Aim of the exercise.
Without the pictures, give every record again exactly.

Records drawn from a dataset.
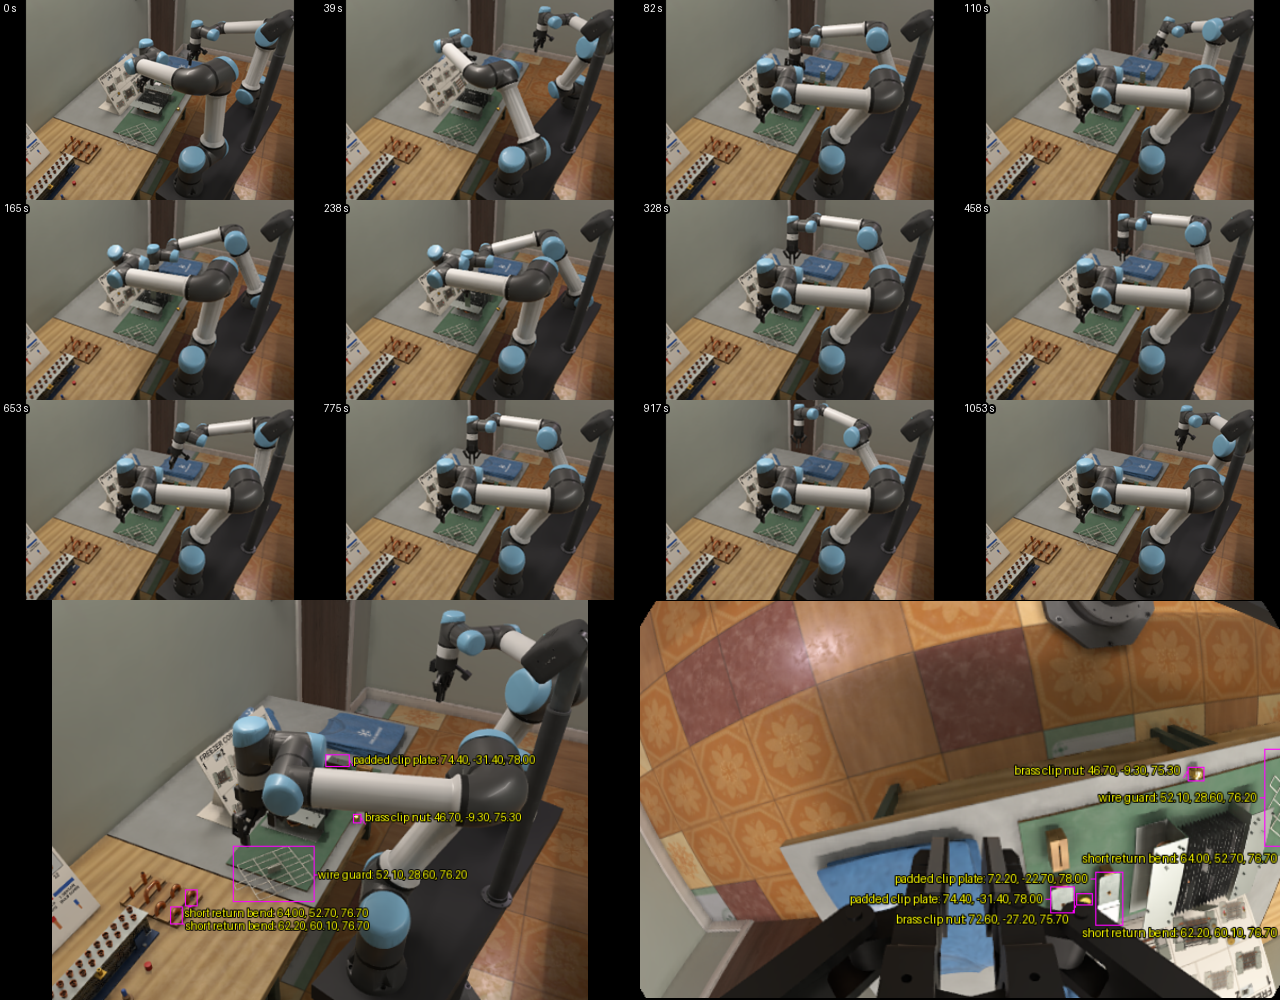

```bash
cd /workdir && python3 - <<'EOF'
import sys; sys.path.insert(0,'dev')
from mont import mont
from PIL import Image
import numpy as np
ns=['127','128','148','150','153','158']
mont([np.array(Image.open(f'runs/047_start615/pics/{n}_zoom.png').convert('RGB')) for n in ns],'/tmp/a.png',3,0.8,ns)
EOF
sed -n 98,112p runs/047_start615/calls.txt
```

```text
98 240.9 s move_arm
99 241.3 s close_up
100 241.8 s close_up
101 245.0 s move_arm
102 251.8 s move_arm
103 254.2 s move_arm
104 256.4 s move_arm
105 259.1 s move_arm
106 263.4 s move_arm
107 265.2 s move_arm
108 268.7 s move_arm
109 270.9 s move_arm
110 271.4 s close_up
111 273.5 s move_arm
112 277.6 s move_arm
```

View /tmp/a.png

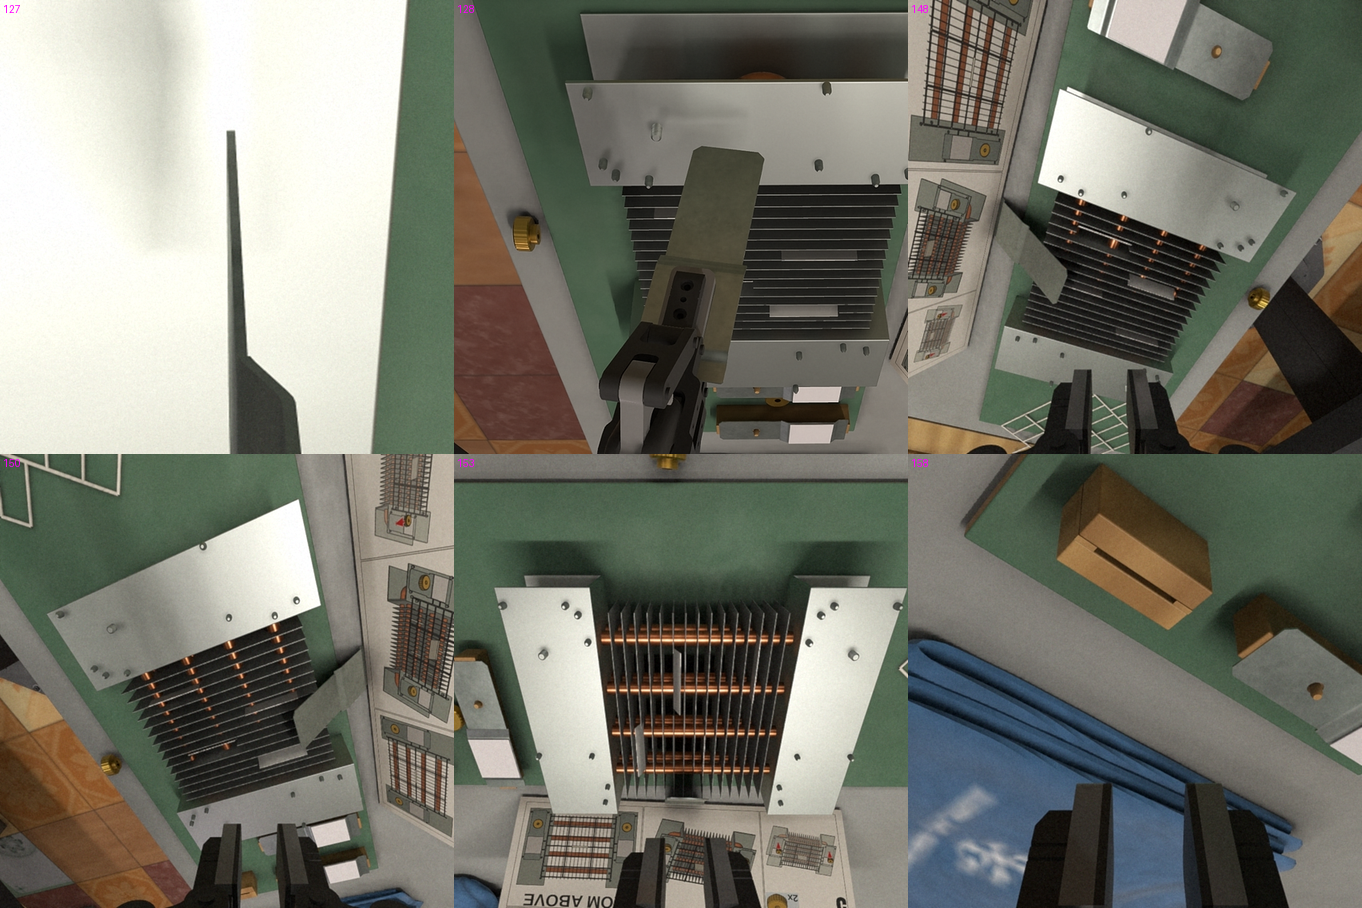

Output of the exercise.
```bash
cd /workdir && python3 - <<'EOF'
import sys; sys.path.insert(0,'dev')
from mont import mont
from PIL import Image
import numpy as np
ns=['127','128','148','150','153','158']
mont([np.array(Image.open(f'runs/047_start615/pics/{n}_zoom.png').convert('RGB')) for n in ns],'/tmp/a.png',3,0.8,ns)
EOF
sed -n 98,112p runs/047_start615/calls.txt
```

```text
98 240.9 s move_arm
99 241.3 s close_up
100 241.8 s close_up
101 245.0 s move_arm
102 251.8 s move_arm
103 254.2 s move_arm
104 256.4 s move_arm
105 259.1 s move_arm
106 263.4 s move_arm
107 265.2 s move_arm
108 268.7 s move_arm
109 270.9 s move_arm
110 271.4 s close_up
111 273.5 s move_arm
112 277.6 s move_arm
```

View /tmp/a.png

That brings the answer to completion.